Raka dan Achyat mengambil ponselnya, dan mencari satu nama yang sama, mereka kemudian menelepon nomor itu.
“Janeva,” ucap mereka secara bersamaan.
Raka tersambung terlebih dahulu ke ponsel Janeva, sementara Achyat masih menempelkan di kuping kirinya, sampai kemudian terdengar bunyi : nomor yang anda hubungi sedang sibuk.

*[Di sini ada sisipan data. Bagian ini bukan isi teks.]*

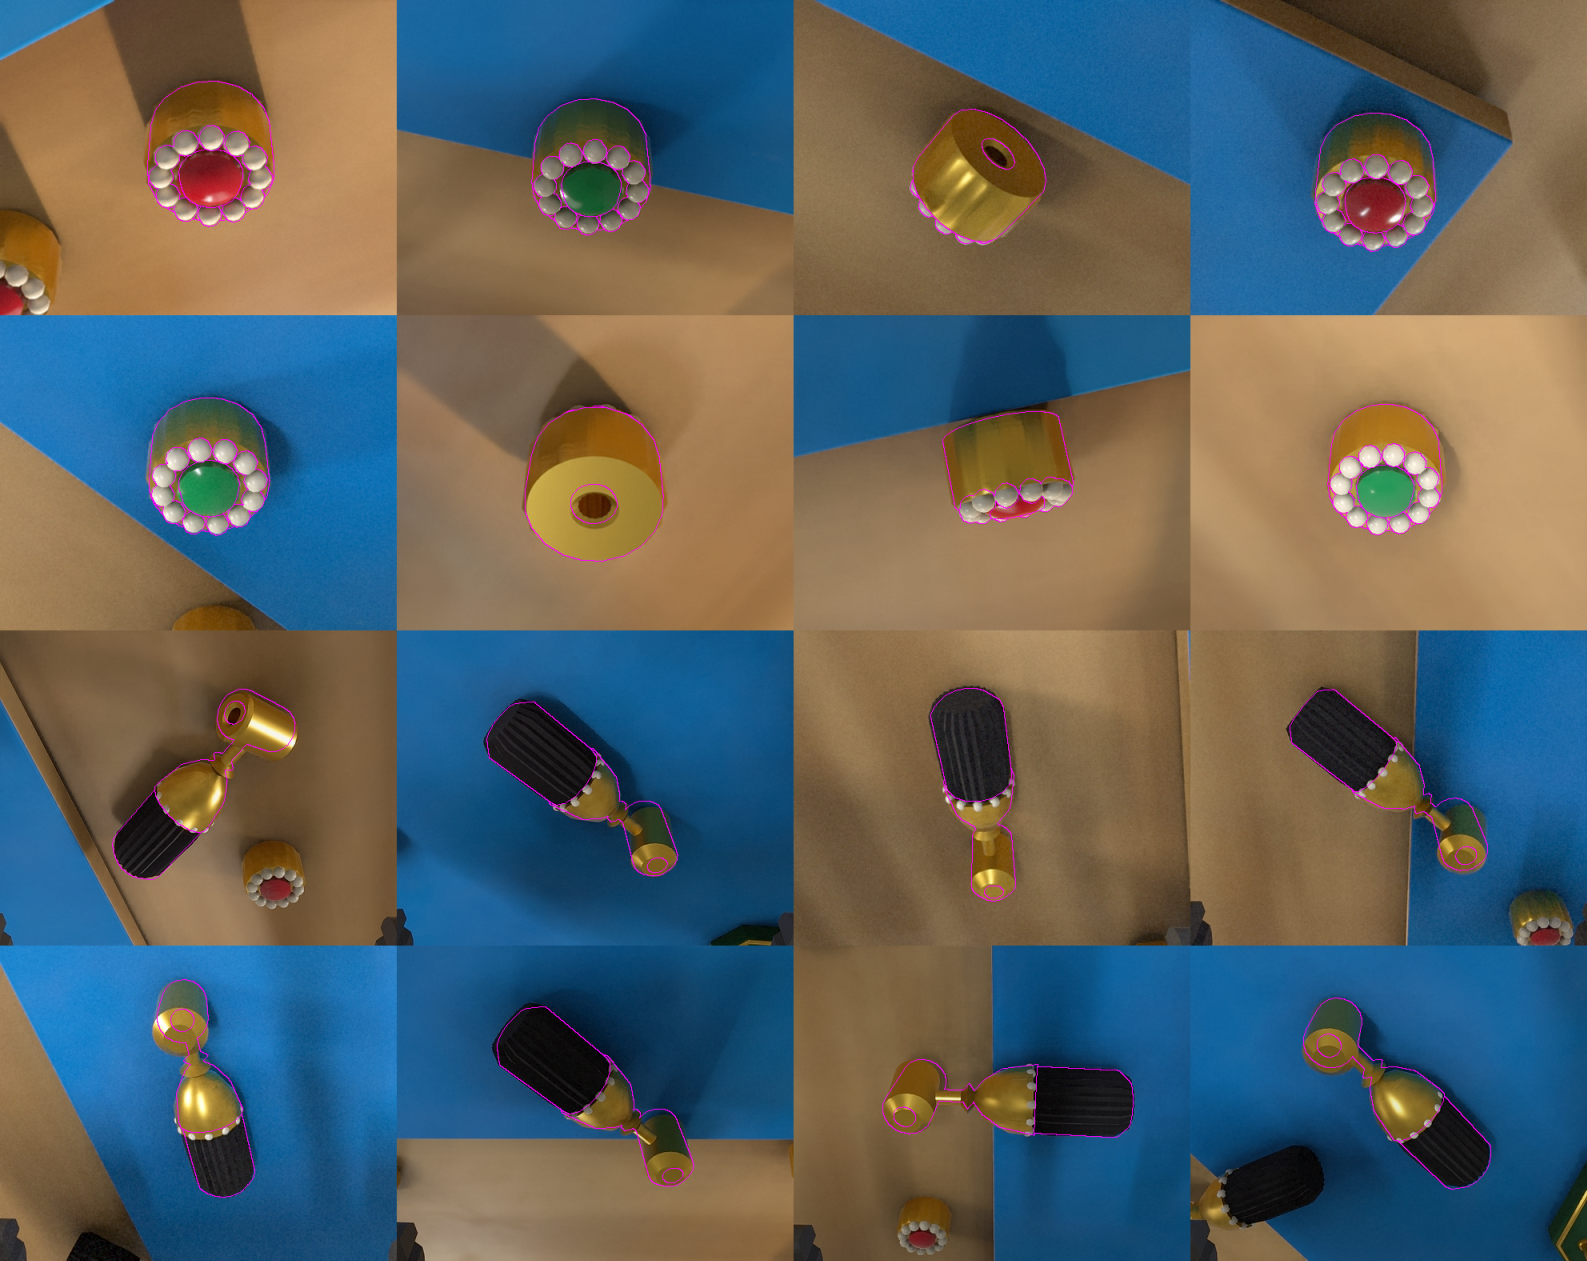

Achyat mematikan panggilan dan meletakkan ponselnya diatas meja. Ia kemudian merebah di atas kasur, sesaat membayangkan wajah Janeva dan matanya akan terpejam dengan sendirinya karena kantuk yang tak tertahan.
***
Di balik telepon, Raka dan Janeva bercengkrama seru. Jarak mereka lumayan jauh. Raka di Bandung dan Janeva di Malang. Mereka mengawalinya dengan basa basi, baru kemudian Raka mengajukan pertanyaan inti.
“Nev, loe tadi dengerin single gue di radio kan?”
Janeva mencoba mengingat. Dia lupa kalau siang tadi single Raka diputar serentak di 100 radio seluruh Indonesia. Dua hari sebelumnya, Raka sudah menginformasikan itu kepadanya. Tapi karena padatnya aktivitas di kampus, Janeva benar-benar lupa.
“Oh... iy... iya.. keren lagu kamu. Nuansa rocknya ngena banget, Ka,” jawab Janeva dengan asal, ia tak ingin Raka bersedih karena ia lupa mendengarkan lagu itu.
“Ha? Kok rock?”
“Eh, maksudku, lagu persahabatan, Raka and friend, keren banget.”
“Kok persahabatan sih Nev?”
“Eh.. hmm...”
“Loe nggak dengerin ya?”
“Hehehe, sory ka, tadi ada tugas liputan. Tapi tenang aja, aku bakal download lagu itu kok.”
“Hmm.. ya udah deh, met malem ya Nev. Met istirahat,” pungkas Raka mengakhiri percakapan.
Raka merebahkan tubuhnya diatas kasur dan meletakkan ponselnya di balik bantal. Rasa kecewa menyergap setelah tahu kalau Janeva tidak mendengarkan pemutaran perdana lagu “Sang Putri” yang ia ciptakan sendiri. Raka kemudian memutar kembali lagu itu dan membayangkan sosok Janeva, berharap akan menjadi teman dalam tidur lelapnya malam ini.